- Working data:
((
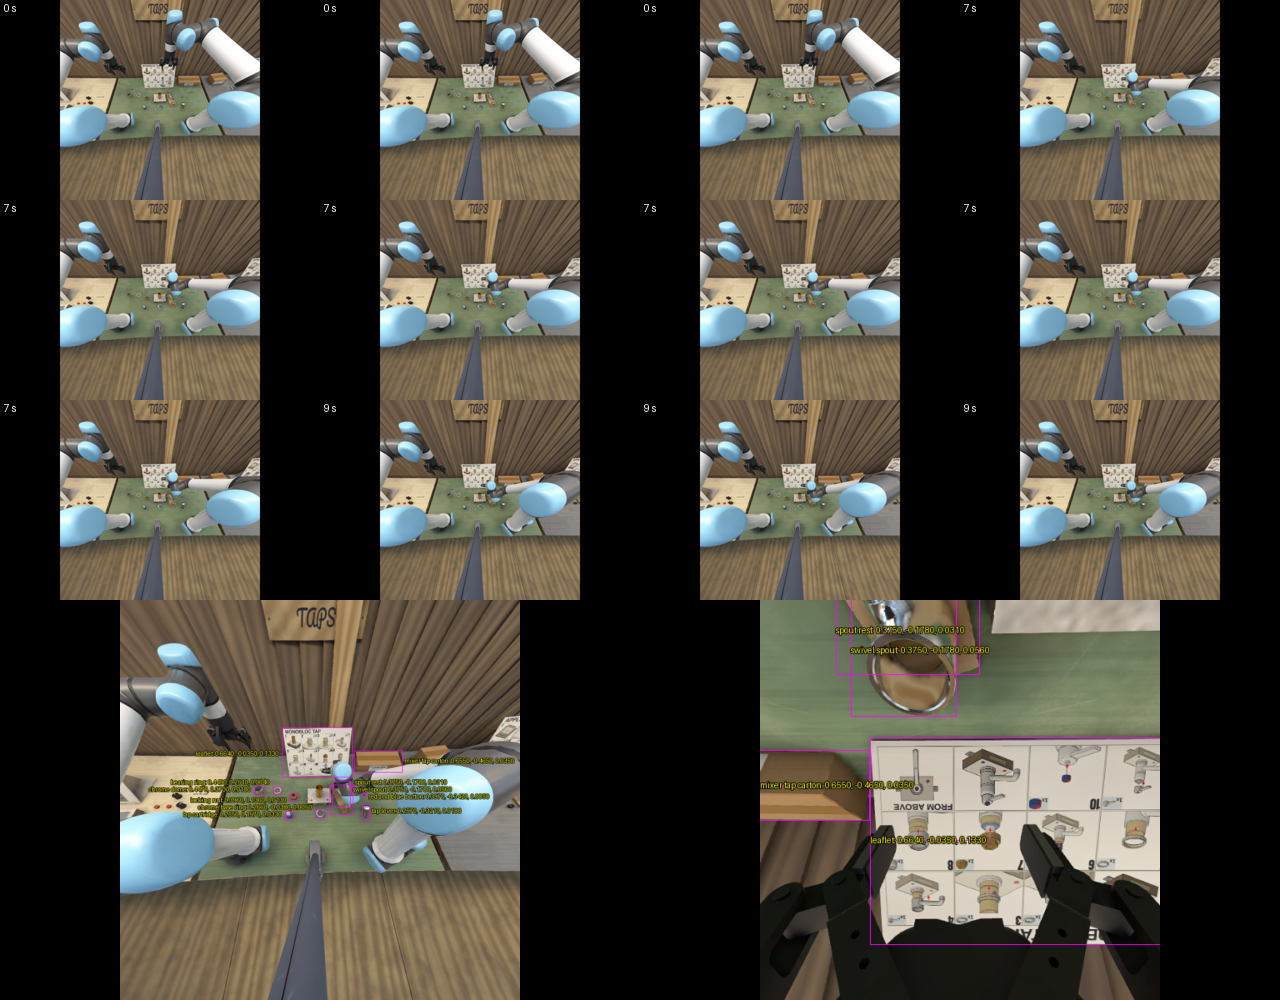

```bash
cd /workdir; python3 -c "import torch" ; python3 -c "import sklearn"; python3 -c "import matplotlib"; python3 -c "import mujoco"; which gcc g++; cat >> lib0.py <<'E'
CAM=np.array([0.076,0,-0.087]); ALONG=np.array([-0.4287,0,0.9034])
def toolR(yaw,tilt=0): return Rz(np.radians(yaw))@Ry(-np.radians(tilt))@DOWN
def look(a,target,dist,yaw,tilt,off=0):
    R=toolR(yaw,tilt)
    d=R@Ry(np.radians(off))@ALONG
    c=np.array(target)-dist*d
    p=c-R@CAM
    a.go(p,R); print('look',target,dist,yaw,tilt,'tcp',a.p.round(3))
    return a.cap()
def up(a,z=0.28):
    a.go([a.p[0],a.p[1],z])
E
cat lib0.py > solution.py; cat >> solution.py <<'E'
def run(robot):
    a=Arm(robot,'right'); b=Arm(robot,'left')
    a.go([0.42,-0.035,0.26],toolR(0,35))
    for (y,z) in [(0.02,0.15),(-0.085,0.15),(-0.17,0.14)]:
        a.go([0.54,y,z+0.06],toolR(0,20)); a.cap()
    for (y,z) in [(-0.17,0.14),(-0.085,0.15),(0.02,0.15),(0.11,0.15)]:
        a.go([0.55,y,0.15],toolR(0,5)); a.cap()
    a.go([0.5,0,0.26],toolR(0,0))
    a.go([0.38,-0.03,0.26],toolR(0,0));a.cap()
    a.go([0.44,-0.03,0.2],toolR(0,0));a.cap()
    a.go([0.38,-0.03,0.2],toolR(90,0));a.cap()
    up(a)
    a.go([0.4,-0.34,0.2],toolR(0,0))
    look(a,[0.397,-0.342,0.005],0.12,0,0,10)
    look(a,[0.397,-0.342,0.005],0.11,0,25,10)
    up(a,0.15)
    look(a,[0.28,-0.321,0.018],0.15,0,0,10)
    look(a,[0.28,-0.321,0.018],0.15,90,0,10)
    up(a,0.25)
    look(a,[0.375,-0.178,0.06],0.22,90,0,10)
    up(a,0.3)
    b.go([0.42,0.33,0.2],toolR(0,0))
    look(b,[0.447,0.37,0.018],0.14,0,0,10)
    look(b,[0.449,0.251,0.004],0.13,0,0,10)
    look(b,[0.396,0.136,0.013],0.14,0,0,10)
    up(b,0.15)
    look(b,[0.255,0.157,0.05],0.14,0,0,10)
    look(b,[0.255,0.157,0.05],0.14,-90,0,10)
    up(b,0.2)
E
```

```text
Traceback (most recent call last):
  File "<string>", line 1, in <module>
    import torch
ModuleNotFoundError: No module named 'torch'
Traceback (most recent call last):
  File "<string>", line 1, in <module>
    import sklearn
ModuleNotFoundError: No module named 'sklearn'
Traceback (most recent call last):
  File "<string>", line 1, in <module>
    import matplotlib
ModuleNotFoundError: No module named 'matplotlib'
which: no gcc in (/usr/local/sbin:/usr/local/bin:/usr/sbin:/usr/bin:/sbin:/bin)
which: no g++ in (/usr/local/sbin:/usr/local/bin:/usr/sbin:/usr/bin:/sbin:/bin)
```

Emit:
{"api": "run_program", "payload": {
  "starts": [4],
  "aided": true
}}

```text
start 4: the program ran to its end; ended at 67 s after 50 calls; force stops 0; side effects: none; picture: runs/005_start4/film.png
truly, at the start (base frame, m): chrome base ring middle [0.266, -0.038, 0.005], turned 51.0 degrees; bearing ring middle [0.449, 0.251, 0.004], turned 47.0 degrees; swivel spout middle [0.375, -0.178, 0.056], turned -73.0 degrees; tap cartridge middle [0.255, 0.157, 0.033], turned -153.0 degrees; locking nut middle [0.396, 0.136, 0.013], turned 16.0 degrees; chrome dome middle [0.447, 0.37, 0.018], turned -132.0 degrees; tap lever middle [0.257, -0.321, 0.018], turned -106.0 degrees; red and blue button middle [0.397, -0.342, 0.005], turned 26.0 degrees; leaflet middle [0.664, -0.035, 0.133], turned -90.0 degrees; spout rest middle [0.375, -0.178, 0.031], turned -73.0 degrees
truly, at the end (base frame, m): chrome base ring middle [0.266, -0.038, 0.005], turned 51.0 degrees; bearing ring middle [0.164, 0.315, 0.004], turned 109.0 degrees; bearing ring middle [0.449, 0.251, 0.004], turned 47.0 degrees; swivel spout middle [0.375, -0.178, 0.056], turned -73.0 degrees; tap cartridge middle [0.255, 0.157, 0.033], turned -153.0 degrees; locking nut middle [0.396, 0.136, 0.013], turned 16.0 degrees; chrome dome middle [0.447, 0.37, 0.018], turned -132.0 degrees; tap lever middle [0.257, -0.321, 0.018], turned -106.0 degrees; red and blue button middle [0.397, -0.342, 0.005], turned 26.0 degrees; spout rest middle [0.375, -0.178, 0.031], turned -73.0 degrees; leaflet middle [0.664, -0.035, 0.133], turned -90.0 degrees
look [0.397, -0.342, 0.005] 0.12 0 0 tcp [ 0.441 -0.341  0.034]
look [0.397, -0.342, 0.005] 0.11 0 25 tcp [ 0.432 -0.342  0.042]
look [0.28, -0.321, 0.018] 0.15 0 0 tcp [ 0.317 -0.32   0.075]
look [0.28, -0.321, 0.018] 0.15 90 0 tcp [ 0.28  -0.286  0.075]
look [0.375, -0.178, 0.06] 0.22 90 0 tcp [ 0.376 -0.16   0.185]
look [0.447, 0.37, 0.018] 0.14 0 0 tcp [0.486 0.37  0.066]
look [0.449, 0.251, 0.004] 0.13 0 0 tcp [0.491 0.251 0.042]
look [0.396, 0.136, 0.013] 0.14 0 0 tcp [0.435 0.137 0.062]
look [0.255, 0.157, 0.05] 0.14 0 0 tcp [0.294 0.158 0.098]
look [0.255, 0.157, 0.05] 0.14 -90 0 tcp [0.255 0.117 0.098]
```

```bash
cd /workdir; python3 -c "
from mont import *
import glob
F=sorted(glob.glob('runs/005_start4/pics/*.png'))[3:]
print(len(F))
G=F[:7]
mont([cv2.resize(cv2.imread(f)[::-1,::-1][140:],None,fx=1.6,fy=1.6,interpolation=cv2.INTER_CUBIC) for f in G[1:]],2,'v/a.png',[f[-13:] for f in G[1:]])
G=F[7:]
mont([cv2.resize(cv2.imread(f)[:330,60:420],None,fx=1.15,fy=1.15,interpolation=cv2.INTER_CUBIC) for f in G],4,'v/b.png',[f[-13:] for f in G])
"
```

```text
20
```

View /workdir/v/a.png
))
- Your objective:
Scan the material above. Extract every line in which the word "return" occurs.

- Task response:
def toolR(yaw,tilt=0): return Rz(np.radians(yaw))@Ry(-np.radians(tilt))@DOWN
    return a.cap()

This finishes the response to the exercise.